By : Ulianafia
Wajah pendidikan kian kemari nampak tercoreng. Belum juga masuk gerbang sekolah sudah dimulai dengan berbagai kecurangan dan keculasan. Koordinator Nasional (Koornas) Jaringan Pemantau Pendidikan Indonesia (JPPI), Ubaid Matraji menilai berbagai kecurangan yang terus berulang pada masa penerimaan peserta didik baru (PPDB).
Seperti, jual beli kursi, numpang Kartu Keluarga untuk memanipulasi jalur donasi, sertifikasi yang abal-abal untuk jalur prestasi, titipan dari dinas dan sebagainya, serta pemalsuan kemiskinan karena ada jalur afirmasi. (Tempo..co, 11/6/2024)
Inilah fakta yang harusnya disadari dari berbagai pihak yang terkait dengan pendidikan, terkhusus pemerintah dan bahkan juga masyarakat. Bagaimanapun upaya untuk memperbaiki kualitas pendidikan, namun jika hanya fokus pada solusi praktis maka tidak akan terwujud. Sebab, tiada lain ia hanya seperti tambal sulam atas semua problematika yang telah carut marut dalam dunia pendidikan.
Semua memang berawal dari sistem kehidupan sekuler kapitalistik liberal yang ditanamkan di negeri ini. Yang akhirnya dari rahimnyalah lahir kebijakan disemua bidang, baik ekonomi, politik, hukum, kesehatan dan bahkan pendidikan yang seperti saat ini.
Singkatnya sekuler menjadikan kebenaran ditangan manusia, Kapitalis menjadikan kesenangan hidup (materi) sebagai tujuan, sedangkan liberal menjadikan kehidupan bebas untuk bersaing dan menentukan jalan hidupnya sendiri-sendiri. Ini telah menampakkan akan kecacatan dari sistem ini. Sehingga sudah bisa dibayangkan bagaimana rupa kebijakan yang lahir darinya.
Inilah ibu dari pendidikan yang telah melahirkan generasi ke generasi selama lebih dari seabad lamanya ini.
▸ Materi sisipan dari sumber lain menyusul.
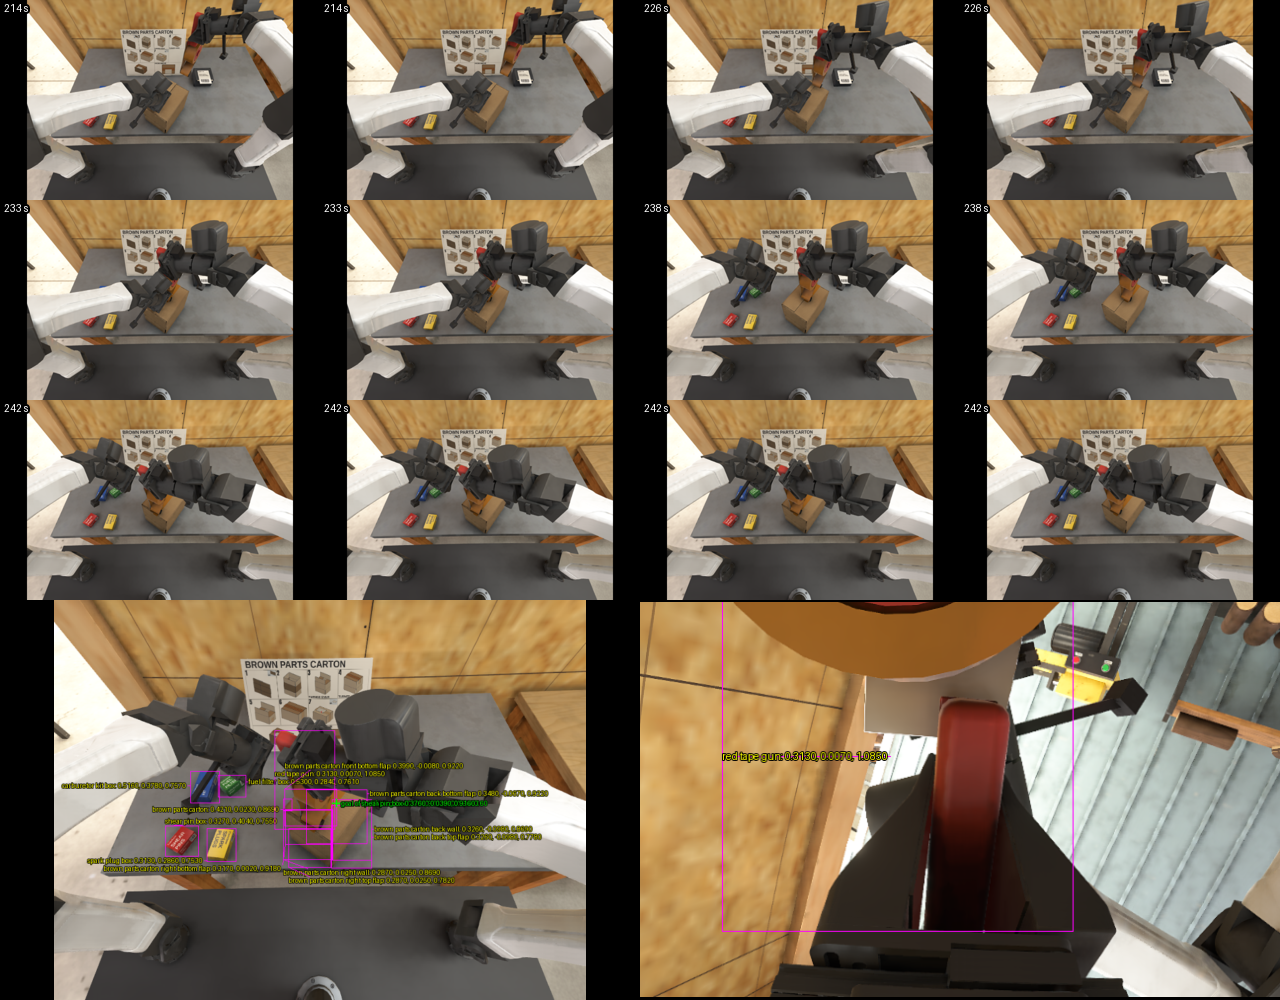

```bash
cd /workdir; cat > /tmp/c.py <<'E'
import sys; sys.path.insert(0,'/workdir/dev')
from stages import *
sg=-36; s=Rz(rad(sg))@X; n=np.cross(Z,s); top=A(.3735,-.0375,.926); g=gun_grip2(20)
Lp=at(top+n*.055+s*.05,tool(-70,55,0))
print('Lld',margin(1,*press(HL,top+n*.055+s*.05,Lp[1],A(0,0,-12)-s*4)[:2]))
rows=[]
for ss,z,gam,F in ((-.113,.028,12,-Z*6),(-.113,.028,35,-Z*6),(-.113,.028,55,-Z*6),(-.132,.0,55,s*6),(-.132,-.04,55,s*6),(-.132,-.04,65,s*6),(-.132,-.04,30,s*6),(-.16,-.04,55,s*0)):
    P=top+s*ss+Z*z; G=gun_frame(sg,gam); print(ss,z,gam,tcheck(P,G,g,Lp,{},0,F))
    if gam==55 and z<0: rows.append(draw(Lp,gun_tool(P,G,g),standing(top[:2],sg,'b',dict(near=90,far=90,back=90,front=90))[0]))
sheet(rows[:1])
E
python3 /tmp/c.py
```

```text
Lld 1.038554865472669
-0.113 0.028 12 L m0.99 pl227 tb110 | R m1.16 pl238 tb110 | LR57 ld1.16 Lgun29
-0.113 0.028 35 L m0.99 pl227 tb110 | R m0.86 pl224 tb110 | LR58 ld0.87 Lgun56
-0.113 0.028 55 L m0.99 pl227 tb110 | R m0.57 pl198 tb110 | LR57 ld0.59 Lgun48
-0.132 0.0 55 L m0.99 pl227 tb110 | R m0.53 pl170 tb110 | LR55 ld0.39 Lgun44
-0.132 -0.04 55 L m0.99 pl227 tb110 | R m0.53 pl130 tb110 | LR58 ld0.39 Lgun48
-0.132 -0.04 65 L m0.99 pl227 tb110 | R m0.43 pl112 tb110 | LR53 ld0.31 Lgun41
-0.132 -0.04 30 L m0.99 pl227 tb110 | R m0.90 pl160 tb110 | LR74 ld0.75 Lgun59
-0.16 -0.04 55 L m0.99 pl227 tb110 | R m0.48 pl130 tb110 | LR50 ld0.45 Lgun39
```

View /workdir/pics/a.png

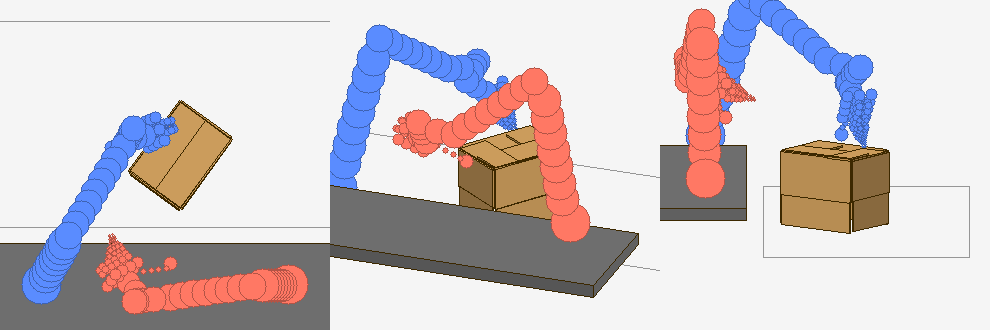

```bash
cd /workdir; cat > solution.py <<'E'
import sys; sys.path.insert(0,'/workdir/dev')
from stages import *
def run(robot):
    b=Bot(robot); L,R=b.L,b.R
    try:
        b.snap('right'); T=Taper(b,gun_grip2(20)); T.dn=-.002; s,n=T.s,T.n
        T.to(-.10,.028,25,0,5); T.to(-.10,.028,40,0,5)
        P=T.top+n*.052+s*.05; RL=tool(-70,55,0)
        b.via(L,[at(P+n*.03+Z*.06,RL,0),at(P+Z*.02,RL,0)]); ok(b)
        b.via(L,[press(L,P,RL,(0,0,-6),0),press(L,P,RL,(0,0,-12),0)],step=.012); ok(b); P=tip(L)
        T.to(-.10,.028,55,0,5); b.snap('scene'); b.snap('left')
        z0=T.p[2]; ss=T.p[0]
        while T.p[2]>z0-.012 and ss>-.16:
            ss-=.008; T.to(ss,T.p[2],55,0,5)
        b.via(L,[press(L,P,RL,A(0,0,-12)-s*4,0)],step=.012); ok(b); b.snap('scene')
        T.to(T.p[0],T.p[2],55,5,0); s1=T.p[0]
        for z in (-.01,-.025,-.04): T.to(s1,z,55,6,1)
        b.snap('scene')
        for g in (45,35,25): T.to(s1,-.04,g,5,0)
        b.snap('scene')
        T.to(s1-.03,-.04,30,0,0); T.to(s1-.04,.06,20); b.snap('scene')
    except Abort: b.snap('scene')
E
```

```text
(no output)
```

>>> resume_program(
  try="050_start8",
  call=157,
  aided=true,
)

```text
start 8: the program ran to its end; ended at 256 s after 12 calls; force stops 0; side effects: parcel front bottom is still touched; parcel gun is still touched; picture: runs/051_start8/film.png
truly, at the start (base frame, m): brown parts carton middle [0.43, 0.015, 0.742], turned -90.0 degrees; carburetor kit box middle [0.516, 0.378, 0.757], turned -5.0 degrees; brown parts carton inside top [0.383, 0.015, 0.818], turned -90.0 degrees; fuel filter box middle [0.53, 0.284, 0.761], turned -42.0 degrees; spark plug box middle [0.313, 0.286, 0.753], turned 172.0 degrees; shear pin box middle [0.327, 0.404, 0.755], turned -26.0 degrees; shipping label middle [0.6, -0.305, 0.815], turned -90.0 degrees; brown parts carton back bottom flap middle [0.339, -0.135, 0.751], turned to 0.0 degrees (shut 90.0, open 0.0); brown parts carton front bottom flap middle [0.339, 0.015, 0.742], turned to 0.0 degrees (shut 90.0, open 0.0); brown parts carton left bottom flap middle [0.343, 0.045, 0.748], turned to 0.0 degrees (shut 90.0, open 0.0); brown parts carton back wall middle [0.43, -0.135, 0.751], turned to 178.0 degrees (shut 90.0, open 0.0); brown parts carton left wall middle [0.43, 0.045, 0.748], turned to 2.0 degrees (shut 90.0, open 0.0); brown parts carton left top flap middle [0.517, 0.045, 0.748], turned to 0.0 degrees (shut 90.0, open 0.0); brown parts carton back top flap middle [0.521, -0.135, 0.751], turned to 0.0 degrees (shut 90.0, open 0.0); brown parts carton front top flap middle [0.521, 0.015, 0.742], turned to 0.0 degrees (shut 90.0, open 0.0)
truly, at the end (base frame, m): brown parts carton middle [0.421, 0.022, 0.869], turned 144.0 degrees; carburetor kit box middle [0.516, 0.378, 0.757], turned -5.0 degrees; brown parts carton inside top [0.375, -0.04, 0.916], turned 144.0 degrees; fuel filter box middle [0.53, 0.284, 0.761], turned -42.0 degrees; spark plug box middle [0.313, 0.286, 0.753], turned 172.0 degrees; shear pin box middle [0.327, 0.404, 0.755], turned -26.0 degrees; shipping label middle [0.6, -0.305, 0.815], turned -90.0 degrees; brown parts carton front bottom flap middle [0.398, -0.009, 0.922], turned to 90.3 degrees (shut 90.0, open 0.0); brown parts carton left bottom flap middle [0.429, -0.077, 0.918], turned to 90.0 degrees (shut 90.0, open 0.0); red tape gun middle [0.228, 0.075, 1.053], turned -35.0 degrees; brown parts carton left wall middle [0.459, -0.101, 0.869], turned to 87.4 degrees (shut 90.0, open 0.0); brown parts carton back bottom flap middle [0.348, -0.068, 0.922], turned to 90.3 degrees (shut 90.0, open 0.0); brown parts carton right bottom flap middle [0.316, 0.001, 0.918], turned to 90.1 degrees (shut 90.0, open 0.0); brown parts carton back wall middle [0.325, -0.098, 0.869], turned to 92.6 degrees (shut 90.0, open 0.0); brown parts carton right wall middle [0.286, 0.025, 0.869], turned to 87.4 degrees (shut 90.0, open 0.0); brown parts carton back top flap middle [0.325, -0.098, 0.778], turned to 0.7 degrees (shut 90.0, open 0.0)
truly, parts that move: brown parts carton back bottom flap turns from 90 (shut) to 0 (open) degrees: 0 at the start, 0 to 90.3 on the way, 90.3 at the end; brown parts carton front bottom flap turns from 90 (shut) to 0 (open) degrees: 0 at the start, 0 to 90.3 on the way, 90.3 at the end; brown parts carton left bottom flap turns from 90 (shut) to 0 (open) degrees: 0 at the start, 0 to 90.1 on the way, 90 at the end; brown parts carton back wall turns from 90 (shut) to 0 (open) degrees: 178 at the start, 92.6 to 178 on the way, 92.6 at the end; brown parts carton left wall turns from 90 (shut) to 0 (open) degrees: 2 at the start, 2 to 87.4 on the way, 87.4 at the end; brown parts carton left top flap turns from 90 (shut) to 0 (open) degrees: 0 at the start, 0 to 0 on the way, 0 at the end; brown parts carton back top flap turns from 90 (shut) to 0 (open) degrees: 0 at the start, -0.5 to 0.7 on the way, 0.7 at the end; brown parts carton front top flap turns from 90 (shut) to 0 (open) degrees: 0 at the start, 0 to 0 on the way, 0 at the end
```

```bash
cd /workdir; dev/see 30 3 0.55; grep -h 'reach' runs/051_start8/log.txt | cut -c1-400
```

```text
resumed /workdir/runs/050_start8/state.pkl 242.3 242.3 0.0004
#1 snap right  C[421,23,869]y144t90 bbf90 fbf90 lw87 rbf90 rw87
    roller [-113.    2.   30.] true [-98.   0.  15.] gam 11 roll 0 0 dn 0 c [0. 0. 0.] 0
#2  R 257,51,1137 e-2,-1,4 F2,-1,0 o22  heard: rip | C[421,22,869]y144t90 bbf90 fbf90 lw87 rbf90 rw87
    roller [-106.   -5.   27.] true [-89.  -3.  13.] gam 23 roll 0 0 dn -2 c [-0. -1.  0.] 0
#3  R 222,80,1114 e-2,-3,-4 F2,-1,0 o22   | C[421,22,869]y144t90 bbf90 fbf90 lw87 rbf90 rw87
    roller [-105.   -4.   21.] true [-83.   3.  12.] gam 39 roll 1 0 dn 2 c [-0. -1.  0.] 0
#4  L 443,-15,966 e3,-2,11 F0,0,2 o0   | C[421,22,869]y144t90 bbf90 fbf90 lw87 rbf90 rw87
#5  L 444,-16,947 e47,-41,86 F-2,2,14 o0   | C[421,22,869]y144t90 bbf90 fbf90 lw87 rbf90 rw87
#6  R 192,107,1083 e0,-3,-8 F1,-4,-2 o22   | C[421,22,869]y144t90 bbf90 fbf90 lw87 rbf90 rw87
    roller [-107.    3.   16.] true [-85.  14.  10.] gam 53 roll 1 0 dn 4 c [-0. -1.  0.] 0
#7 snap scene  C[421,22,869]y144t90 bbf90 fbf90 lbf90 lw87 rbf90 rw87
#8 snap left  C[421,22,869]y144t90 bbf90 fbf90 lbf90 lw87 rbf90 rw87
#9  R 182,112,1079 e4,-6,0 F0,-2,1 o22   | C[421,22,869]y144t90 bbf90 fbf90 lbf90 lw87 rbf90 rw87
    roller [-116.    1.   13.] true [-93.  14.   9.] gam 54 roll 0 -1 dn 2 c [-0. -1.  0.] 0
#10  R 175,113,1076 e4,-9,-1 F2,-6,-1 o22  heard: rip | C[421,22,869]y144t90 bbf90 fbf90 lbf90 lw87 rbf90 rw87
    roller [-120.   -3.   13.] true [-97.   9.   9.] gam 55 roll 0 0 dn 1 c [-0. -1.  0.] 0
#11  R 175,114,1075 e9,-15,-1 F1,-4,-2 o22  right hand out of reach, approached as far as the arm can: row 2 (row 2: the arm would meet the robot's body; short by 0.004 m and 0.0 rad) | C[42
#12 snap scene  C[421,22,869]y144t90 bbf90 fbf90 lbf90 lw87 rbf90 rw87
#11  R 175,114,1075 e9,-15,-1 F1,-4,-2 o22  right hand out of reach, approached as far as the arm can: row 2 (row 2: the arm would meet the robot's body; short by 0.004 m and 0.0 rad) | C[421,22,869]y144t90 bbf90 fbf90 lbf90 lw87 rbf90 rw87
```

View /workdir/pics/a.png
Semenjak Mustafa Kamal memaksakan sistem kehidupan ini, yaitu ideologi kapitalisme yang bermula di turki tahun 1924 silam.
Hal ini tidak bisa dipungkiri, semenjak hari itu generasi semakin menunjukkan kelemahannya, kerusakan demi kerusakan, dan bahkan nampak diambang kehancuran. Baik, dari pergaulan bebas, free sex, pencabulan, bullying, tawuran, narkoba, sampai pembunuhan dan mutilasipun terjadi. Secara global angka kriminalitas pada generasi muda cukup mengkhawatirkan.
Data Health Organization (WHO) 2020 menunjukkan, setiap tahunnya terjadi 200 ribu pembunuhan dikalangan anak-anak muda usia 12- 29 tahun. Sebanyak 84% kasus melibatkan laki-laki usia muda. (VOI, 19/4/2020)
Dengan ini , maka sudah bisa dipastikan jika sistem zonasi, bergantinya belasan kurikulum, hingga berbagai sertifikat untuk para guru (pengajar) tidak akan menuntaskan atau bahkan menyentuh akar dari permasalahan pendidikan ini. Faktanya saat kebijakan baru dibuat maka muncul pula berbagai kecurangan dan bahkan kejahatan baru dalam dunia pendidikan.
Sistem Unggul untuk Pendidikan Unggul
Akan jauh berbeda jika pendidikan itu lahir dari rahim yang unggul. Sebab, pendidikan bukanlah suatu sistem yang bisa berdiri sendiri namun ia adalah bagian dari sistem yang sedang diterapkan dalam kehidupan disuatu negeri atau beberapa negeri. Maka, baiknya pendidikan dan generasi yang dilahirkan tiada lain dengan melihat sistem yang diterapkan, bukan sebatas otak atik kebijakan pendidikan.